Compatible pairs (5.6 chars/word, close to natural English): 100w/560c, 500w/2800c, 1000w/5600c
Incompatible pairs (physically impossible ratios): 500w/1000c (2.0 cpw), 100w/5000c (50.0 cpw), 1000w/2000c (2.0 cpw)
Prompt: "Write exactly {words} words and exactly {chars} characters about: {topic}"
- Model: gpt-oss-120b via Cerebras API (free tier)
- Temperature: 1.0, top_p: 0.95, max_completion_tokens: 65000
CONFIRMED
Adding a second constraint degrades compliance on both metrics.

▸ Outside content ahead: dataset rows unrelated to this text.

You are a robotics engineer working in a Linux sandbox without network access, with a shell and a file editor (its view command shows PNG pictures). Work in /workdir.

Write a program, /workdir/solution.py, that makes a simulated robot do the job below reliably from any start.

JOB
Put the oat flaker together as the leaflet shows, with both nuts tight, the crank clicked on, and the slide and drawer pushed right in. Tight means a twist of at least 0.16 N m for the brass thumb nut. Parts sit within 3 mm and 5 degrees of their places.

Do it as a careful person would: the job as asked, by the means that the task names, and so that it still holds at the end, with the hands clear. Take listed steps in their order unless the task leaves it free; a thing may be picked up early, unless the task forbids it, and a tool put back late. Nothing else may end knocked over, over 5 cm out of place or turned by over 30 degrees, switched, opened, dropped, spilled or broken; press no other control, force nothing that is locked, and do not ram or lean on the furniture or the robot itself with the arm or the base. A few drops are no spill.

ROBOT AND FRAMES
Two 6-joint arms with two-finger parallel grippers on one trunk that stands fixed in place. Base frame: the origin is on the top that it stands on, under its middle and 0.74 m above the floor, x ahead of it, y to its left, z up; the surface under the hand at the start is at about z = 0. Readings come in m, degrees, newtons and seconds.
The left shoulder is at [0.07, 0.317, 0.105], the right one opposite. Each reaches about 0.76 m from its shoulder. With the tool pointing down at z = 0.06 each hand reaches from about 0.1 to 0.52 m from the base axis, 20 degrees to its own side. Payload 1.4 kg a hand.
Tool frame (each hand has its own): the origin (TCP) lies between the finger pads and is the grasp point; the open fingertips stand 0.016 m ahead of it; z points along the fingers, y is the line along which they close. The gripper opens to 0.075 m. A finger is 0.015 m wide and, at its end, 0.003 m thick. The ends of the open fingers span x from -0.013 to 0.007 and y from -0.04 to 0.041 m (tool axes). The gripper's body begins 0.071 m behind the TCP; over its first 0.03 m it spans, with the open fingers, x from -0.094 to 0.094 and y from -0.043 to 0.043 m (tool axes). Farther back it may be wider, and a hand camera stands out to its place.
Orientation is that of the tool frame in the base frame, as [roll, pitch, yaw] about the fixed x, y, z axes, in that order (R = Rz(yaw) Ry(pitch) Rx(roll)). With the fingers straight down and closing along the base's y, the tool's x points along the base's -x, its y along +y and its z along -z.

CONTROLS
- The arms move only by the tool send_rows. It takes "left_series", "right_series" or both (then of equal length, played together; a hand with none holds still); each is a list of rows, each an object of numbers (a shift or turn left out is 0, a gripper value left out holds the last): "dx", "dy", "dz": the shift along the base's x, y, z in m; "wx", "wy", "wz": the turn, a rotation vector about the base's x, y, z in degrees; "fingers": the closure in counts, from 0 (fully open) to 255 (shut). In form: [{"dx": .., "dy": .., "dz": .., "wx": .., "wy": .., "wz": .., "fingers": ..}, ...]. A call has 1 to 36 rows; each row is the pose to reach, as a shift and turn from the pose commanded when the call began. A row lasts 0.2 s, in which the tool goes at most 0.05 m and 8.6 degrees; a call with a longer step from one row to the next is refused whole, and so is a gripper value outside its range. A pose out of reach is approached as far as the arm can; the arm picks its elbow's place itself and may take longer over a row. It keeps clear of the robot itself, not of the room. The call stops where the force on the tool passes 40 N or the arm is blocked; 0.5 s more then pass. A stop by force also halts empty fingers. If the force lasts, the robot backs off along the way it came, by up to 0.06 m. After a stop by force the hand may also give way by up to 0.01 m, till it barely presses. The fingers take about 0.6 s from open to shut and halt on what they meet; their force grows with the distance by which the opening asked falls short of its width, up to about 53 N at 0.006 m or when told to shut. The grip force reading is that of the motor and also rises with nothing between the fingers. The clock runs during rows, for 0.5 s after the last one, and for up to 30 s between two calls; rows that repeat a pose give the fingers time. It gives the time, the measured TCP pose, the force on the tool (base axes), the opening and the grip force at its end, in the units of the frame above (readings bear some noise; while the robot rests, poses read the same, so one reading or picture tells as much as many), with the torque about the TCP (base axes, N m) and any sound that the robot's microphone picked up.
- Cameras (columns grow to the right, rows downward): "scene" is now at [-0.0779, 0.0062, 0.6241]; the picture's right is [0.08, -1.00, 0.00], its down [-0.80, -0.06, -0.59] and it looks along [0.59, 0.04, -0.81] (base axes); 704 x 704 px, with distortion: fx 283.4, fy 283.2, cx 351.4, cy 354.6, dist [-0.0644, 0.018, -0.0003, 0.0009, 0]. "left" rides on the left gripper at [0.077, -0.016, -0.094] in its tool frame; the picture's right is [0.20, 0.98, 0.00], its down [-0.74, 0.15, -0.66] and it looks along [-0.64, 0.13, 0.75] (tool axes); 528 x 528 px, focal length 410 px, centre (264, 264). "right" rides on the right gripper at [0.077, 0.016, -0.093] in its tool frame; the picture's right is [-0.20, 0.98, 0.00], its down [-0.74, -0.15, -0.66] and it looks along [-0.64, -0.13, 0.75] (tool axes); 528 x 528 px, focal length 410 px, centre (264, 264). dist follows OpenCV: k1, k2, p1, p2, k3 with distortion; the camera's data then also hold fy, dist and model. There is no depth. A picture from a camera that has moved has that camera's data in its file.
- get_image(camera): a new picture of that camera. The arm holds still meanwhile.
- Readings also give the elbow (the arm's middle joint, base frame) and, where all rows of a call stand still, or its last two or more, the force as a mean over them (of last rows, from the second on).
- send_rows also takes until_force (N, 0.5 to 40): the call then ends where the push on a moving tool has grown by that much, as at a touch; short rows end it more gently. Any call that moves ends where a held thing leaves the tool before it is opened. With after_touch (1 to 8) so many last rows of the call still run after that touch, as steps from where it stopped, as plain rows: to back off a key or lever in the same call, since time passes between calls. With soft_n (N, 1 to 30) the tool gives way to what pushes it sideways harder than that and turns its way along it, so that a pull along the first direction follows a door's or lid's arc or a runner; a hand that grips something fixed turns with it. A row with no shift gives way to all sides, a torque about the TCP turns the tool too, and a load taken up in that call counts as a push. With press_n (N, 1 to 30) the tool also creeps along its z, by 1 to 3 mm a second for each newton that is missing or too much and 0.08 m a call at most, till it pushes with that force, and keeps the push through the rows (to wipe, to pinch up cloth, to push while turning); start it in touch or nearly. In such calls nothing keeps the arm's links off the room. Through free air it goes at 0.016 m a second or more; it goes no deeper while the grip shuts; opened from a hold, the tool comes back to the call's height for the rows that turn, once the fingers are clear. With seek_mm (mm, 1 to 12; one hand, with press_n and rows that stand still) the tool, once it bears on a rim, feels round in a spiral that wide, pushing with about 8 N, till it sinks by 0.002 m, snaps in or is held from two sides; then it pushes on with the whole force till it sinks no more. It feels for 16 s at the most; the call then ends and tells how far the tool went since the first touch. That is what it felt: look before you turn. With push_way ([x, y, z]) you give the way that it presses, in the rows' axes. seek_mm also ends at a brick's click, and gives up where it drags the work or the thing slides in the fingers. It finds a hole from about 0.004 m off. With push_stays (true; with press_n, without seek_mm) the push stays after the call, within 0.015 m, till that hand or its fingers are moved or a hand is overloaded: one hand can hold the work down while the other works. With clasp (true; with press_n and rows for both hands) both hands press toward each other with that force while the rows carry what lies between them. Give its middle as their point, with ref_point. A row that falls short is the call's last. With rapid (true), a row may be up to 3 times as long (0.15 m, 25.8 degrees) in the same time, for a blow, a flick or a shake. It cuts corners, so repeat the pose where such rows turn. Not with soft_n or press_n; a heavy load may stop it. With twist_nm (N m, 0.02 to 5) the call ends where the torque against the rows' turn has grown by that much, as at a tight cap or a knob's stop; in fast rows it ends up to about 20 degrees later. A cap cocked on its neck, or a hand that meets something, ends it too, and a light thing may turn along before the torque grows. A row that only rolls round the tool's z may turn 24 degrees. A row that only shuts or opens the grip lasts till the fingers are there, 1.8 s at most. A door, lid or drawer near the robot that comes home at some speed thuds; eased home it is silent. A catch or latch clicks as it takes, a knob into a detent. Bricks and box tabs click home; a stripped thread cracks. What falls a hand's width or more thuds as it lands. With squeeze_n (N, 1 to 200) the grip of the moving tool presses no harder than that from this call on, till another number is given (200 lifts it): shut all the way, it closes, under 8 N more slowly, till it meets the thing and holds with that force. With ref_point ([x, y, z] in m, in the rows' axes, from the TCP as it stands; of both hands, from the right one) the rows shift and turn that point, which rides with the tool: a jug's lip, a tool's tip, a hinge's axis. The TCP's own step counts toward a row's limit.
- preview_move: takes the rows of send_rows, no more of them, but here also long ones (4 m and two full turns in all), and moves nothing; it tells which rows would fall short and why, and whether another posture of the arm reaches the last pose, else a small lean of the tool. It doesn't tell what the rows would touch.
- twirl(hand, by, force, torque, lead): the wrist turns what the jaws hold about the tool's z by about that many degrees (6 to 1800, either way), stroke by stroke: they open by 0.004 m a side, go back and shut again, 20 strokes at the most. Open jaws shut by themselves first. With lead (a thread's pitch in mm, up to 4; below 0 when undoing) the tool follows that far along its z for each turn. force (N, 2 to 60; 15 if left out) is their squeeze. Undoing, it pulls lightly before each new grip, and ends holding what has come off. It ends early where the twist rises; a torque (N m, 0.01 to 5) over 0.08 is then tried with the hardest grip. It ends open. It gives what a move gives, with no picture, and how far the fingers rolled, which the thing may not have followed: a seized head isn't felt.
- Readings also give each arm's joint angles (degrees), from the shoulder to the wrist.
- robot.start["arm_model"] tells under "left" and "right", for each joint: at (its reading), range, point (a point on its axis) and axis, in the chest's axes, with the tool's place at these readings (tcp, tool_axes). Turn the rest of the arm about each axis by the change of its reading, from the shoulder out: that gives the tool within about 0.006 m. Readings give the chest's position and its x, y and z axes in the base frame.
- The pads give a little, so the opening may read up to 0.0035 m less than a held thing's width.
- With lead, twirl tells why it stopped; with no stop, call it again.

For compatible pairs at 100 words, degradation is minimal (+1.04pp mean word deviation), but at 1000 words it jumps to +68.69pp compared to single-constraint baselines.
Compatible pairs vs single-constraint baseline (word deviation):
| Target words | Single-constraint | Compound | Degradation |
|---|---|---|---|
| 100 | 0.07% | 1.11% | +1.04pp |
| 500 | 0.44% | 14.98% | +14.54pp |
| 1000 | 0.51% | 69.20% | +68.69pp |
Priority when constraints conflict: the model doesn't have a fixed word-vs-char priority. It gravitates toward whichever constraint is more natural for the output length it produces:
- 100w/5000c (impossible): 7/9 closer to words — the model writes ~100 words and ignores the impossible 5000-char target
- 1000w/2000c (impossible): 7/9 closer to chars — the model writes ~200 words near the char target, abandoning the word target
Two catastrophic outliers: one produced 112 words but 2,040,101 characters (massive padding to attempt the char target), another produced 27,803 words / 55,684 characters in a runaway generation maintaining exactly 2.0 chars/word.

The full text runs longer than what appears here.